Debt-shackled Jamaica’s interest payments as a percentage of gross domestic product were the highest in the world last year even after a domestic debt restructuring two years ago, according to a Washington-based think tank.
A new report on Jamaica’s economy by the Center for Economic and Policy Research says the heavily-indebted Caribbean country’s total interest payments were about $1.4 billion in 2011, or about 10 percent of GDP. That’s about two-and-a-half times what was spent on capital programs.
On Wednesday, economist and center co-director Mark Weisbrot said that it was the highest percentage anywhere in the world, even in crisis-staggered countries in the 17-nation Eurozone.

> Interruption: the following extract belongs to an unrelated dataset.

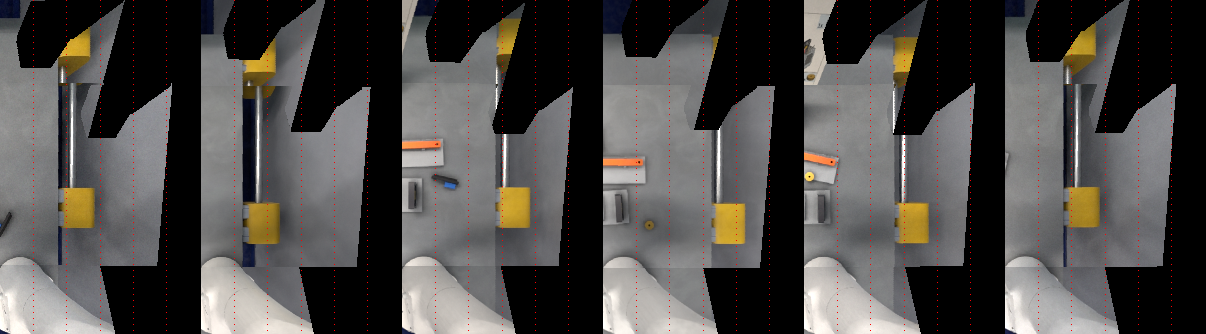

For years, roughly half of the Jamaican government’s budget has been dedicated to paying the debt, and that has forced the middle-income country to scrimp on schools, hospitals and infrastructure.
“The burden of excessively high interest payments will continue to displace public investments, which are needed to restore normal growth and bring down the persistently high levels of poverty and unemployment,” the group said in its report.
Ministry of finance officials did not immediately respond to calls seeking comment about the group’s report.
Jamaica’s economy has sputtered for decades. The island’s economy grew by 1.5 percent last year after three years of negative growth rates, but the economy still remains below its 2008 level of GDP, the group said.
Overall, Jamaica’s debt was about 130 percent of gross domestic product last year.
Jamaican analysts say that much of the island’s public debt was derived from bad bank loans that the government absorbed to resolve a mid-1990s crisis when dozens of banks failed amid a spree of lending.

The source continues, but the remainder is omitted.